The most personal moment of the day appears unannounced.
Besides, who knows what to do with love? It may not make it through one cigarette. And it’s enough to kill you, how dark it is how cold we seem even in our own misery all while knowing we will miss this. We will miss this when it ends.
The edges of your life undressing and the actors who played you rehearsing lines that couldn’t bring you to love. Imagine the thankless highway with its signs and detours opening onto what may have been yours and is not. You waited.
The day I met you never ended for me.
There are people dying in emergency rooms and people in love every night before and after the feast of Saint Valentine.
Love is not a fraud but there are many rumors.
The Mystery—begins one headline— or why in looking for utopia on Earth over 900 people were led to mass suicide in 1978.
As to tell—of the seconds, minutes, stretches of time recorded between someone being pronounced dead and returning. What is referred to as Lazarus syndrome.
Where whatever we meant to become is minor. Is gone. Like the story of everyone who found fame and soon understood being known is almost enough.
And they congratulated themselves on their outrage in the new late capitalism.
It was Friday. It could have been any month. And it didn’t matter if we couldn’t get over anything. We weren’t the type to try.

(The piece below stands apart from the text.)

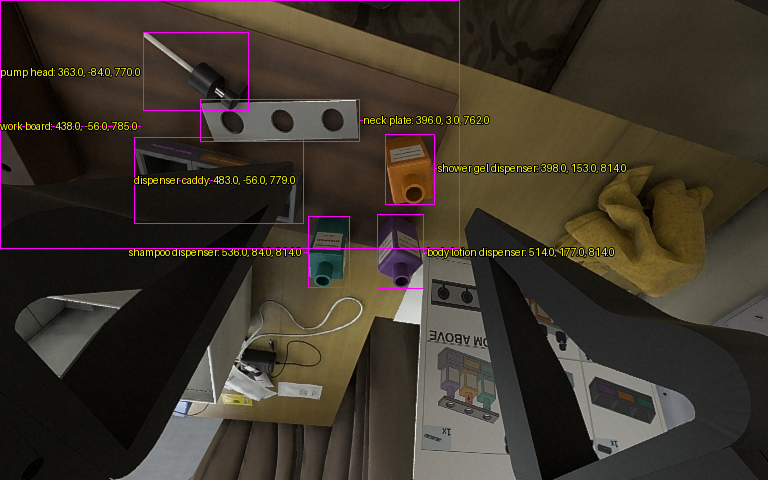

The turn in the day when it’s no longer morning.
THE WEATHER OF OUR LIVES Had we known we were always in it?
What we can’t admit: how time together is an achievement how time together dulls passion.
The one origin when no pill was needed to live with decision. In the middle. The awful middle where we attend to our work without choice for the illusion of choices.

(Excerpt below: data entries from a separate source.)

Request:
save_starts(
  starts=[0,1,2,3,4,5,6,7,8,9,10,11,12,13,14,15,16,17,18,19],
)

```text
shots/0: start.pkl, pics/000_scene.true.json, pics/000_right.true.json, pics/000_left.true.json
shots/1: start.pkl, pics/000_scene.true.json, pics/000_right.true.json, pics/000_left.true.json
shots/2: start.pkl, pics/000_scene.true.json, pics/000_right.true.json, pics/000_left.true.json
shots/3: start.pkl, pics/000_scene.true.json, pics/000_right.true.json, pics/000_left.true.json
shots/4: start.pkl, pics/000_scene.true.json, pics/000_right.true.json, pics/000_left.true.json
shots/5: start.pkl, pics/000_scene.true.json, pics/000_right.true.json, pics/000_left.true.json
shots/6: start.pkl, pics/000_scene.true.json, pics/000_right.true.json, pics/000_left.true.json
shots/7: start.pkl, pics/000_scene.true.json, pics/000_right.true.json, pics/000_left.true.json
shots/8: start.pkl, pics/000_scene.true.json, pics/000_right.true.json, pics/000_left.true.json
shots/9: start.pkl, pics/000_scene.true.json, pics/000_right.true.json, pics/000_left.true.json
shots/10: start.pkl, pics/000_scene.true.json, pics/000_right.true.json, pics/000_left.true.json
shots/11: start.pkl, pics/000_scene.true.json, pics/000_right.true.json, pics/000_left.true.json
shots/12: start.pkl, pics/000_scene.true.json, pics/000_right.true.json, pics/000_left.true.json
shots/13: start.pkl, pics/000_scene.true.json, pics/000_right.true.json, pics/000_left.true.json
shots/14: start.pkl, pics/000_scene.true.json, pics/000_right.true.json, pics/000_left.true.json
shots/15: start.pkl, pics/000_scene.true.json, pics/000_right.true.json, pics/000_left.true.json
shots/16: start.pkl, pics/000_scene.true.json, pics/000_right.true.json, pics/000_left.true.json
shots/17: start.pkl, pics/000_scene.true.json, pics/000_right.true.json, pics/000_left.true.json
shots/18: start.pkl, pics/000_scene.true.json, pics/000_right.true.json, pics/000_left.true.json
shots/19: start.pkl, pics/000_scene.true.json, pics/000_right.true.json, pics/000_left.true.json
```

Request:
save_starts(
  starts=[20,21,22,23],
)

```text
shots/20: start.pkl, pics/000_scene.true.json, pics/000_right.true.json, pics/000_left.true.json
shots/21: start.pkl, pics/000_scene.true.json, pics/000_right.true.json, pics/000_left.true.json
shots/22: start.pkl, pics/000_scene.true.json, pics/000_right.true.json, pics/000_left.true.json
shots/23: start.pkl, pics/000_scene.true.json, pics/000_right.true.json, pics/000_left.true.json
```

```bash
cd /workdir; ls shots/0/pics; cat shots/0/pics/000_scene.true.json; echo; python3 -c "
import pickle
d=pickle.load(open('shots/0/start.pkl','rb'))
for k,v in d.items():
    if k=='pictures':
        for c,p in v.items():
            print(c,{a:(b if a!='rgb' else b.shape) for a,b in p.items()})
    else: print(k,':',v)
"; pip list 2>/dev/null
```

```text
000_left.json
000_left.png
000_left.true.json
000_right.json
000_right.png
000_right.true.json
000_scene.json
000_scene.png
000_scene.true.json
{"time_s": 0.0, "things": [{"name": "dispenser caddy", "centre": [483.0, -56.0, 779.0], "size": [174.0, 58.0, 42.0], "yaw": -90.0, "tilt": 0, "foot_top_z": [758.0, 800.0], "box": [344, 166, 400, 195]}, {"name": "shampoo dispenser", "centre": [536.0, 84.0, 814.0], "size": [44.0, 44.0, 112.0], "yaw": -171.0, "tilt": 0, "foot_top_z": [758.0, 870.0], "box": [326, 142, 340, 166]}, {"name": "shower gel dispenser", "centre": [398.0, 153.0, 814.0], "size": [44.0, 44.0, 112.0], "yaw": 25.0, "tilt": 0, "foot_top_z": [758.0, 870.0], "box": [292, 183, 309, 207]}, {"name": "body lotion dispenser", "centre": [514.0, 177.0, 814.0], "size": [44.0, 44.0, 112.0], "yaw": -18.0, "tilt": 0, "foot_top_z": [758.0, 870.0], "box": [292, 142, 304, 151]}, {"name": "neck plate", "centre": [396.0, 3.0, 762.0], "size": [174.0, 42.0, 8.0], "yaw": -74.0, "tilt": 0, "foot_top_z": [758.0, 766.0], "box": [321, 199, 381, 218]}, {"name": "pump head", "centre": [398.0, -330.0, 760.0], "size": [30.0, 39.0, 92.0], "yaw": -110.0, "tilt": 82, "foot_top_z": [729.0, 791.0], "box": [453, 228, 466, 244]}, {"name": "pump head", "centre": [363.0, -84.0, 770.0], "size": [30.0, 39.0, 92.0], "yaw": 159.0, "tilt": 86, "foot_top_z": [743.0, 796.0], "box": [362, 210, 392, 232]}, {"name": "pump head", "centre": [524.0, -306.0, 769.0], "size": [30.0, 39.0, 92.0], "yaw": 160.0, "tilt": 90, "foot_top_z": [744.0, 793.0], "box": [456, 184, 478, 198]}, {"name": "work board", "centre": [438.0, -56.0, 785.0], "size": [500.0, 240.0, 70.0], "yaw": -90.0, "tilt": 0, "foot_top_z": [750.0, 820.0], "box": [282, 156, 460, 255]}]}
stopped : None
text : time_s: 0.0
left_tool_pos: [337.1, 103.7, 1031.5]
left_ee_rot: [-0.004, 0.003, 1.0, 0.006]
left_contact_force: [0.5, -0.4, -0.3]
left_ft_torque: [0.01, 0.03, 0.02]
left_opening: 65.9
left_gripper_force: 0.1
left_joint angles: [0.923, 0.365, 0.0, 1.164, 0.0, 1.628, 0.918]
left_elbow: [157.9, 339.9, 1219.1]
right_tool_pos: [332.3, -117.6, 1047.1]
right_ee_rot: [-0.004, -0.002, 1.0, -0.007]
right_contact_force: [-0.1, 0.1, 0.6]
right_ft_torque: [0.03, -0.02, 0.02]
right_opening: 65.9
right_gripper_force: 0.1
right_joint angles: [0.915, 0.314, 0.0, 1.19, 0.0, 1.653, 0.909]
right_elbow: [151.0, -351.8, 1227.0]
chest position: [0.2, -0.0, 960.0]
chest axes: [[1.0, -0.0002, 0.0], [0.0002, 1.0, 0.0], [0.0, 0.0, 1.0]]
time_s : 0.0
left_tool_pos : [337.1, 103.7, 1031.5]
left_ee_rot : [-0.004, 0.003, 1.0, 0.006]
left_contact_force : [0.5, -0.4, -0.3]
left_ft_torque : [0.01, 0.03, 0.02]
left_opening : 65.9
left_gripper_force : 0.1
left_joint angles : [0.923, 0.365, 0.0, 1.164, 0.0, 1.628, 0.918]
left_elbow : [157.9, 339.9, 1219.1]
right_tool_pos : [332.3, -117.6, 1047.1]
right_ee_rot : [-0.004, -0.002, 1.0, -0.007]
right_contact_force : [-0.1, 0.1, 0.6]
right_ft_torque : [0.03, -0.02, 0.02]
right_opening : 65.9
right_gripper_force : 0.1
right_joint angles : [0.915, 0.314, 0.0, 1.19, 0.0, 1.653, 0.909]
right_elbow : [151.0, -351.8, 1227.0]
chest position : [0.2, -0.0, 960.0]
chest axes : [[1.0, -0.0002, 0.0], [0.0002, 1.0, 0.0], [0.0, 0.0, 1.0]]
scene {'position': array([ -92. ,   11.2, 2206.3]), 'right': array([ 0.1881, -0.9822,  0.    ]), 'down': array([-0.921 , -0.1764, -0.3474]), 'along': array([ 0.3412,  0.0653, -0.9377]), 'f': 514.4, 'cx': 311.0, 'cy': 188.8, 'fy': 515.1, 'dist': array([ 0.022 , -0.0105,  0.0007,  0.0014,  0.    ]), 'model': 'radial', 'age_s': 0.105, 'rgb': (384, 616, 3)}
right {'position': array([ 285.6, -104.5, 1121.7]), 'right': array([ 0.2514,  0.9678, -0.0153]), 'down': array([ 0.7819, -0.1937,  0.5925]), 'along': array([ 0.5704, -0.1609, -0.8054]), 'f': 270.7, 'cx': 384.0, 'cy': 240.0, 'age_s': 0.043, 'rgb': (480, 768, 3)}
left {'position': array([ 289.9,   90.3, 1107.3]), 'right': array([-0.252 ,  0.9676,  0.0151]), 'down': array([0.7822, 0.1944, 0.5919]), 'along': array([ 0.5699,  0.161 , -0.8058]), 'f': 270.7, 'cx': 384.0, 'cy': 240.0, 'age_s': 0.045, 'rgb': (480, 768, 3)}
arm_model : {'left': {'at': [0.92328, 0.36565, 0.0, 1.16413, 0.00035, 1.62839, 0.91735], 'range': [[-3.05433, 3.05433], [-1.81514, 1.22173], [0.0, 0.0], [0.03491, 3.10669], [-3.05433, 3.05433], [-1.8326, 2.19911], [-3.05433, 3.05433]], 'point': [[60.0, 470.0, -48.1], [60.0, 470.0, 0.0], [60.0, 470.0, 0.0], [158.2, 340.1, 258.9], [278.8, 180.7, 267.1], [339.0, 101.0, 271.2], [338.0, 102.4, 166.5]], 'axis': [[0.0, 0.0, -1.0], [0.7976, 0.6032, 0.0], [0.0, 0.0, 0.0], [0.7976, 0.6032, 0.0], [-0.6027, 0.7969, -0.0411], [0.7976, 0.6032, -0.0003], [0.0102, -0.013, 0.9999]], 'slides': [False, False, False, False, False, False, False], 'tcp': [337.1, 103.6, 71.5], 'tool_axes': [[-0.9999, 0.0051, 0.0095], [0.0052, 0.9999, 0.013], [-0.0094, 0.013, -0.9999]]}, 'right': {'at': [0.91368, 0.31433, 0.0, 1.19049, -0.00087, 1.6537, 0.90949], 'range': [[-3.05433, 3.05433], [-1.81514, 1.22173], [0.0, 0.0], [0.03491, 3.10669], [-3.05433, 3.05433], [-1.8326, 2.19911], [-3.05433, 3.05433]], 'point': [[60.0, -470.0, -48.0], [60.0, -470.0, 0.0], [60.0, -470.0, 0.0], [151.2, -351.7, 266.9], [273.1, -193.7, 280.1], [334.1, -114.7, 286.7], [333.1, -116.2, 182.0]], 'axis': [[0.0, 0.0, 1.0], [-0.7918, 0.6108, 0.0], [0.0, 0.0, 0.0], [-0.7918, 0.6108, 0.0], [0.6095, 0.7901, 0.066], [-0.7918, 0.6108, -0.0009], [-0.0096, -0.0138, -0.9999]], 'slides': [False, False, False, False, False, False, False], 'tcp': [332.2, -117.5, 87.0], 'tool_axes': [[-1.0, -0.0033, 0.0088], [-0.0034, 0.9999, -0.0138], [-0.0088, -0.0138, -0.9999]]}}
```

I would like to walk the moors without anyone. And open the window to ask for rain. And I love the rain.
It was supposed to be a different life, I kept reading about it. I kept telling people I slept with how soon we would know (even as dread became daily) exactly what to do with ourselves.
For you I will be a version of myself I hardly remember.
I used to prefer autumn but spring has made me an adult.
I stopped confusing my body for a weapon but my body has never impressed me.
I’ll leave you with a few thoughts on the imagination because the imagination is a wild thought and more honest than biography.